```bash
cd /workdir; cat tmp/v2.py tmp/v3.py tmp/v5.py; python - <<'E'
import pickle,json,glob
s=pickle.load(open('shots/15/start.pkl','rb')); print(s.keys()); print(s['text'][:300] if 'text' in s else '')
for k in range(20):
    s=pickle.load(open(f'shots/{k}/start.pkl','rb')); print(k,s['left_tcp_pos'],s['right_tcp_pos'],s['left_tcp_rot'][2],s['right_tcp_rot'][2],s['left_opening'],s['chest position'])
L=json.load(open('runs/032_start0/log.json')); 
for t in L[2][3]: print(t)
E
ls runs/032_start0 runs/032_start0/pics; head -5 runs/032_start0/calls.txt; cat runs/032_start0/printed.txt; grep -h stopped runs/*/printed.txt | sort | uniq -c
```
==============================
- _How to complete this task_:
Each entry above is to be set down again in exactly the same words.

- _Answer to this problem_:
```bash
cd /workdir; cat tmp/v2.py tmp/v3.py tmp/v5.py; python - <<'E'
import pickle,json,glob
s=pickle.load(open('shots/15/start.pkl','rb')); print(s.keys()); print(s['text'][:300] if 'text' in s else '')
for k in range(20):
    s=pickle.load(open(f'shots/{k}/start.pkl','rb')); print(k,s['left_tcp_pos'],s['right_tcp_pos'],s['left_tcp_rot'][2],s['right_tcp_rot'][2],s['left_opening'],s['chest position'])
L=json.load(open('runs/032_start0/log.json')); 
for t in L[2][3]: print(t)
E
ls runs/032_start0 runs/032_start0/pics; head -5 runs/032_start0/calls.txt; cat runs/032_start0/printed.txt; grep -h stopped runs/*/printed.txt | sort | uniq -c
```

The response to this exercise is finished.